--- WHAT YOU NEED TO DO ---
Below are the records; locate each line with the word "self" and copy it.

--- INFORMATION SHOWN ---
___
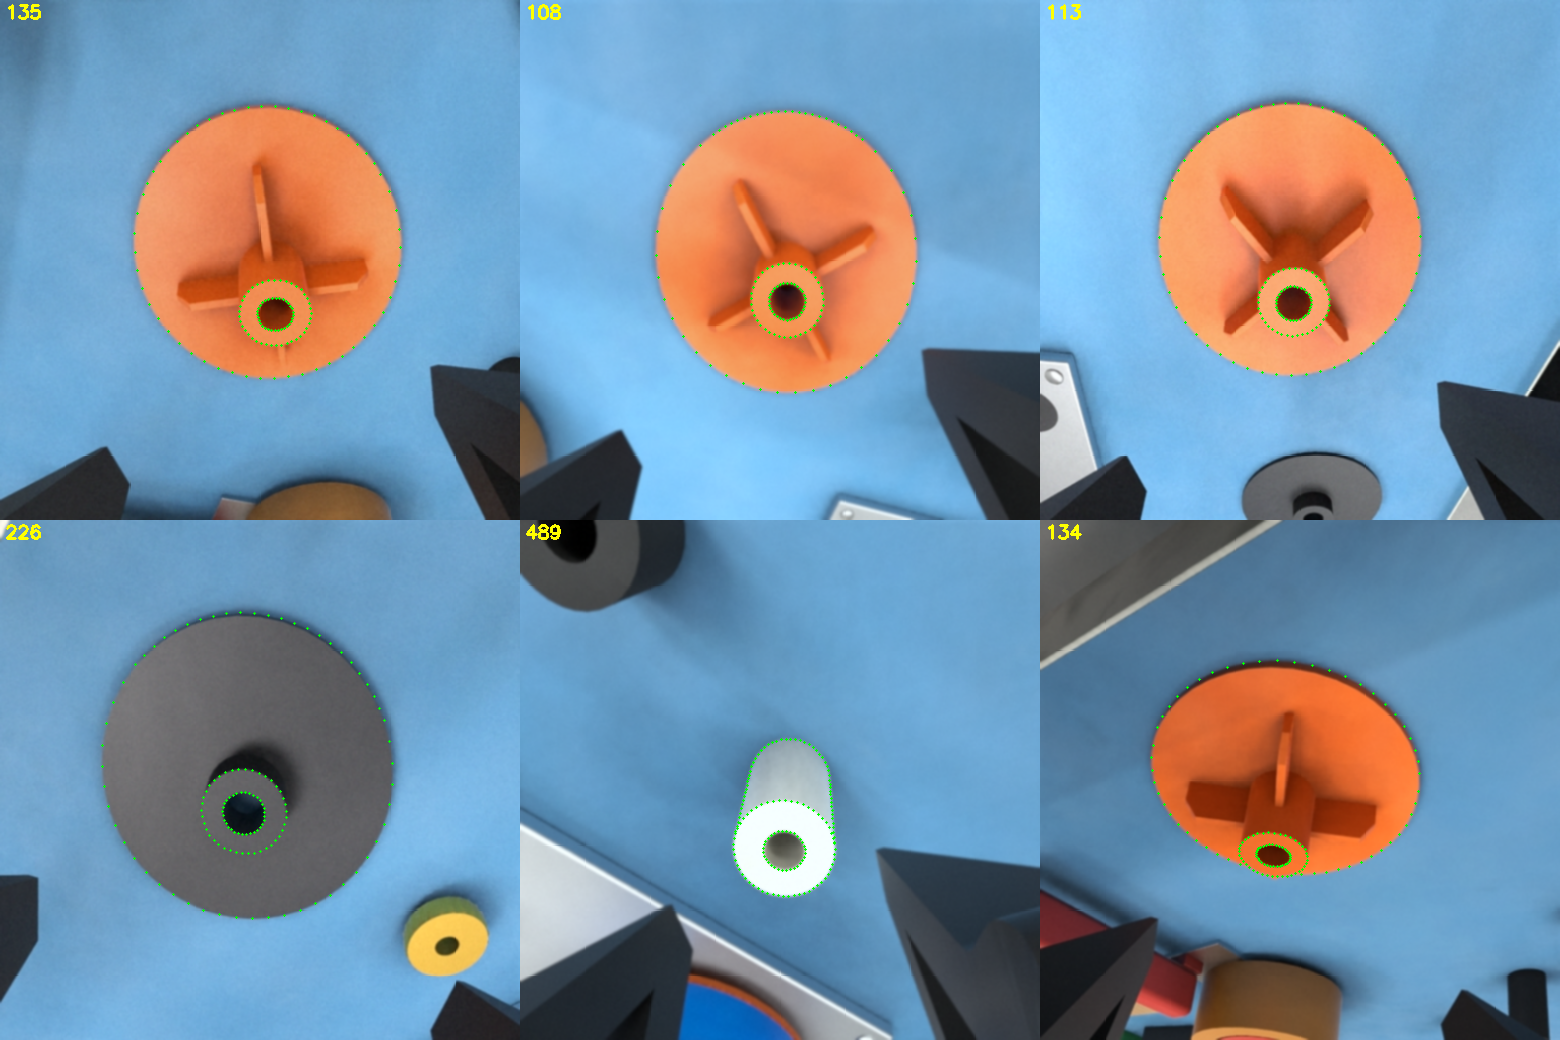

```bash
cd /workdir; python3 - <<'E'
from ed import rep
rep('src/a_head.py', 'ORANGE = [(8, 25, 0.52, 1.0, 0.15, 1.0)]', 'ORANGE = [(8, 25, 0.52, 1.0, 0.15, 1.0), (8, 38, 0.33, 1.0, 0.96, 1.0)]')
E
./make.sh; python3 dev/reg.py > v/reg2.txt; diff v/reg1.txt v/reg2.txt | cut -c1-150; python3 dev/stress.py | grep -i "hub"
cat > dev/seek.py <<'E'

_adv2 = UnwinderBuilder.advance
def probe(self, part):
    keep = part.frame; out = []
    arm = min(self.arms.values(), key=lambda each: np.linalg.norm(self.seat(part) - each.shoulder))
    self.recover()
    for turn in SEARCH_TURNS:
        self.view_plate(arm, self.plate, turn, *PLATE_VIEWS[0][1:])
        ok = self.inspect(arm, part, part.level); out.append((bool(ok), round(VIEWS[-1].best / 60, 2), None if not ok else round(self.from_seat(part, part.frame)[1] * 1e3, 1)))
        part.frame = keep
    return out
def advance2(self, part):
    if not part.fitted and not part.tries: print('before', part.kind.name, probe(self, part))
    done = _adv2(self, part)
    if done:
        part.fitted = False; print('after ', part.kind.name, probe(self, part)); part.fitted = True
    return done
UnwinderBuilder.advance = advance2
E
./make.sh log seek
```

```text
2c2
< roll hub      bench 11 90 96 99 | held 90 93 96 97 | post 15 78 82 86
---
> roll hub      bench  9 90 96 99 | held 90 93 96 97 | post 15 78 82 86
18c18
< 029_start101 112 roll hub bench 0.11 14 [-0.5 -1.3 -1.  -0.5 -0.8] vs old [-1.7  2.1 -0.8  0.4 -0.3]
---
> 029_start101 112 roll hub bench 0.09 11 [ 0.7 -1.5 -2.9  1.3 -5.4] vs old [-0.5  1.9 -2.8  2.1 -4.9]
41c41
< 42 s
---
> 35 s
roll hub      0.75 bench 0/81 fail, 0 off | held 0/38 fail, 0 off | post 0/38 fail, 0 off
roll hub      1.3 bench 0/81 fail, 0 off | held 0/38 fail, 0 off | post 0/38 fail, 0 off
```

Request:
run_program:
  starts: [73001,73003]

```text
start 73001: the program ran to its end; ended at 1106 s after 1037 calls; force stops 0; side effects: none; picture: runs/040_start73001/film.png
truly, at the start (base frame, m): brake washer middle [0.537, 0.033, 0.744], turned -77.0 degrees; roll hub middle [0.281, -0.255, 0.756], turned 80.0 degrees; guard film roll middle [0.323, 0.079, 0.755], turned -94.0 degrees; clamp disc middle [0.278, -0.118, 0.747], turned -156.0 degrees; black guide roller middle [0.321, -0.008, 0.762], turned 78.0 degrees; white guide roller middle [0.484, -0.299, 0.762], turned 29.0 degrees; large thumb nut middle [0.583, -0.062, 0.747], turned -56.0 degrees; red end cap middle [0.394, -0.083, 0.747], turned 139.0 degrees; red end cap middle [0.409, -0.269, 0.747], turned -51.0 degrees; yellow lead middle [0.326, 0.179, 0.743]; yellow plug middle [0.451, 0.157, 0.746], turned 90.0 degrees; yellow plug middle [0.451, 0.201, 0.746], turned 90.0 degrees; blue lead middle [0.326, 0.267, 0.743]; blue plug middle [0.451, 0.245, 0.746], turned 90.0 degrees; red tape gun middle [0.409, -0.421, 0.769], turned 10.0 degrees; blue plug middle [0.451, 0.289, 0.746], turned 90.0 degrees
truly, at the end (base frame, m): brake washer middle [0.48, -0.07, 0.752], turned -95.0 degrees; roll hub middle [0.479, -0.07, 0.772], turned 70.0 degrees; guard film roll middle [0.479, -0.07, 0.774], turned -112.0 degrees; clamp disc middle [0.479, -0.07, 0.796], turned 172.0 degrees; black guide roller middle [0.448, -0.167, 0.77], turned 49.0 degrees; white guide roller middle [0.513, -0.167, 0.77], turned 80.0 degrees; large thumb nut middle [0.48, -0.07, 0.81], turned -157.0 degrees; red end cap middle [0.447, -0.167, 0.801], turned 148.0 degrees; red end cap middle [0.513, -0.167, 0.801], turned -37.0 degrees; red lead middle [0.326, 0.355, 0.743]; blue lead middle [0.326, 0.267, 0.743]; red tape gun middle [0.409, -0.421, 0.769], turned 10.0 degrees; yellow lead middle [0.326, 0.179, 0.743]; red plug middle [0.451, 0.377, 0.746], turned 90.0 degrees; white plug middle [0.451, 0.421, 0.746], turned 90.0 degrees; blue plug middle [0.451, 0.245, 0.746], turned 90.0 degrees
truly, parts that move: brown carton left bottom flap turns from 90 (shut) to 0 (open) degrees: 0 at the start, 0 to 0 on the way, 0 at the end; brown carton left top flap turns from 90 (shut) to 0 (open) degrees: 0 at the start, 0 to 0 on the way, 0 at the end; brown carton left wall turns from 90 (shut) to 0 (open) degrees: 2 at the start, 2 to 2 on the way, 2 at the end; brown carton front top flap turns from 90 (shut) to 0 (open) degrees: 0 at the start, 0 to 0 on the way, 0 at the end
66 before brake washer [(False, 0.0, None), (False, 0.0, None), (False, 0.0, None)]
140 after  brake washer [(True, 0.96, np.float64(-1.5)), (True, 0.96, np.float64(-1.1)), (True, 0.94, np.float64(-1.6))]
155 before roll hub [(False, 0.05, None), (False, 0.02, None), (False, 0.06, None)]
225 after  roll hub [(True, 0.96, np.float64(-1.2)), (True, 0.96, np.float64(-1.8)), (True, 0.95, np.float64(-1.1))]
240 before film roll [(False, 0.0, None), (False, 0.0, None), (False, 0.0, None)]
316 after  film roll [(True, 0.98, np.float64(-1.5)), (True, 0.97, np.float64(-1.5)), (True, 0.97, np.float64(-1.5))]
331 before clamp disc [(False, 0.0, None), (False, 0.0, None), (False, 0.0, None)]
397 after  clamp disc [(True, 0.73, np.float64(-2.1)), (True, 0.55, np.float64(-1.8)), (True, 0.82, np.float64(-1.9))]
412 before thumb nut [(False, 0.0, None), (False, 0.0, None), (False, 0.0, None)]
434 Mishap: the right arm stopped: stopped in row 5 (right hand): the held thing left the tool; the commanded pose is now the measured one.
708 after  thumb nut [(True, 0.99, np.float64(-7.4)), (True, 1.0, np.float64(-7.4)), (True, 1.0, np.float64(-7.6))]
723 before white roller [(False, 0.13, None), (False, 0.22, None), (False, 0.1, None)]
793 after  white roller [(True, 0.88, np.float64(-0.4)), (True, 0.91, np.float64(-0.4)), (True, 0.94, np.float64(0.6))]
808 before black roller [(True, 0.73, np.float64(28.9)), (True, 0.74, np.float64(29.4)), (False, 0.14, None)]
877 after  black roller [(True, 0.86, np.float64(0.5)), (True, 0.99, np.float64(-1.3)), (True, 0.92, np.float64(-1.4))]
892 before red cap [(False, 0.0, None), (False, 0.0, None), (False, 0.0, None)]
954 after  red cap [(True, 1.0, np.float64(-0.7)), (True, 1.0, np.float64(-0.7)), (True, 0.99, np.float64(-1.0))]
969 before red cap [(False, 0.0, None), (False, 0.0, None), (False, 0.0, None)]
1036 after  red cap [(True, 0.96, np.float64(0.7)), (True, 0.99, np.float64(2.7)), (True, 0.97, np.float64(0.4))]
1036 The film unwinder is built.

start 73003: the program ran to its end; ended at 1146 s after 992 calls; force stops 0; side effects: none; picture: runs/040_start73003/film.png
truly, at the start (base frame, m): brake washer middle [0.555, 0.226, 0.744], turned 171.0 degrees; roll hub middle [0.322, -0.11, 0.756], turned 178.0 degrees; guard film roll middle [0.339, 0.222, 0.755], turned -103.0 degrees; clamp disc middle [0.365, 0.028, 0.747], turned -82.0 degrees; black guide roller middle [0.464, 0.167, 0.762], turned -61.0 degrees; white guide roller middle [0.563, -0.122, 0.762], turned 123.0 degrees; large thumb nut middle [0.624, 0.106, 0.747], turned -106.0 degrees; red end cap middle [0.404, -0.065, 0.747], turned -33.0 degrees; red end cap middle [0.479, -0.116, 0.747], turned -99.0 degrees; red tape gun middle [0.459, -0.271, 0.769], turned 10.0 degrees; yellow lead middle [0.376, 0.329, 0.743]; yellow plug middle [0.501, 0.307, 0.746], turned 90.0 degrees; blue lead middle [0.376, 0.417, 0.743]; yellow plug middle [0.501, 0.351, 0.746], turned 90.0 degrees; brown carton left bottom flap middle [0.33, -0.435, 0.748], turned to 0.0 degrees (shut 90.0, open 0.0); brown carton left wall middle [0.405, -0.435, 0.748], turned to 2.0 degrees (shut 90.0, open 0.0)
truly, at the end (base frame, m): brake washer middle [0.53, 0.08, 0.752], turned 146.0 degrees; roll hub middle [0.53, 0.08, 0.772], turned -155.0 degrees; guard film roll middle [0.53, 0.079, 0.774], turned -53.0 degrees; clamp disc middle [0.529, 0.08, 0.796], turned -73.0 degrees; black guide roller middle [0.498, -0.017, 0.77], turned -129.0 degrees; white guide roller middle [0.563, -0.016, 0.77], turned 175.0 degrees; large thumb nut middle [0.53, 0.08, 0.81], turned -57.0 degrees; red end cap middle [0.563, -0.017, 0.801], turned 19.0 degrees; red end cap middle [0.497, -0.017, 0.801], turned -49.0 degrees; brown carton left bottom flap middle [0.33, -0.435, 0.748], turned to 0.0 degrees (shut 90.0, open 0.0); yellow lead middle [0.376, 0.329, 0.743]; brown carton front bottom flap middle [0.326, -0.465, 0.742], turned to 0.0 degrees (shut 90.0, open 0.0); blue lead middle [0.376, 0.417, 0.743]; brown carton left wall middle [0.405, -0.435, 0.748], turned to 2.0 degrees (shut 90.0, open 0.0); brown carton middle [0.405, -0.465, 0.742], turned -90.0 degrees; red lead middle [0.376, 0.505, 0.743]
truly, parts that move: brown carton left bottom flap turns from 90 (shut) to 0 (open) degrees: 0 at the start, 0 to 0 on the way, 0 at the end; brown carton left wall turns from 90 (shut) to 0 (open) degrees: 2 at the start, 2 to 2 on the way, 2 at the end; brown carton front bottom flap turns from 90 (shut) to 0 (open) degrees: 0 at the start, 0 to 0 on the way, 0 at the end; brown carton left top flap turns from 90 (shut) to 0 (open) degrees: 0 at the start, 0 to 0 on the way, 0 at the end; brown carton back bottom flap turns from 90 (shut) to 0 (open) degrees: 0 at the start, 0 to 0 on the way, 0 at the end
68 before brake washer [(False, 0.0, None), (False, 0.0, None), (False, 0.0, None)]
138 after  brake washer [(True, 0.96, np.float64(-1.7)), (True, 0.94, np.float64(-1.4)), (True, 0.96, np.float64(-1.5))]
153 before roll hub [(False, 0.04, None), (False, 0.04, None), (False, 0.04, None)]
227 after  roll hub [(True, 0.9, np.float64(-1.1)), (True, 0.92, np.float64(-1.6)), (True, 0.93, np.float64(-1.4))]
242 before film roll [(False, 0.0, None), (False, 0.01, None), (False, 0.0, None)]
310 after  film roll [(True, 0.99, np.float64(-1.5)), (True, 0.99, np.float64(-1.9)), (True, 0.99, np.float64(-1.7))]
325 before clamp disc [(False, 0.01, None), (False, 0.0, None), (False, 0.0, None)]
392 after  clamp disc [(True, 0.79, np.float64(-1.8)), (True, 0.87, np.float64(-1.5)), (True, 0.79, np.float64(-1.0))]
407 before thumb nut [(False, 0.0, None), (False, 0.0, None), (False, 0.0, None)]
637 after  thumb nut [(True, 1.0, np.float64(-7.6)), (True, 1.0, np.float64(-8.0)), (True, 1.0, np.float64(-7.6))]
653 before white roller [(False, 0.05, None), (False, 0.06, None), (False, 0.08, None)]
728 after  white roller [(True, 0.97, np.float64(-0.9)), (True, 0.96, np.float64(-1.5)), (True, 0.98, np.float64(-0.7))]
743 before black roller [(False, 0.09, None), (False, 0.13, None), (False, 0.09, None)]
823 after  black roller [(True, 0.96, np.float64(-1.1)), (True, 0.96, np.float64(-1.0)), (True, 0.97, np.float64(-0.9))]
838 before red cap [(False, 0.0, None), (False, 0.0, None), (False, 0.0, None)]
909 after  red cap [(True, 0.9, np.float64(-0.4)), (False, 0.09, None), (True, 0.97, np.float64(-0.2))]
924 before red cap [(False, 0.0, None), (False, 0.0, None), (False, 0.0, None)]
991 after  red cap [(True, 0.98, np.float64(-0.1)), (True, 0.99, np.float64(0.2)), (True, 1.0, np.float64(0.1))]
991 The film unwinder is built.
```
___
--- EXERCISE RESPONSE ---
def probe(self, part):
    arm = min(self.arms.values(), key=lambda each: np.linalg.norm(self.seat(part) - each.shoulder))
    self.recover()
        self.view_plate(arm, self.plate, turn, *PLATE_VIEWS[0][1:])
        ok = self.inspect(arm, part, part.level); out.append((bool(ok), round(VIEWS[-1].best / 60, 2), None if not ok else round(self.from_seat(part, part.frame)[1] * 1e3, 1)))
def advance2(self, part):
    if not part.fitted and not part.tries: print('before', part.kind.name, probe(self, part))
    done = _adv2(self, part)
        part.fitted = False; print('after ', part.kind.name, probe(self, part)); part.fitted = True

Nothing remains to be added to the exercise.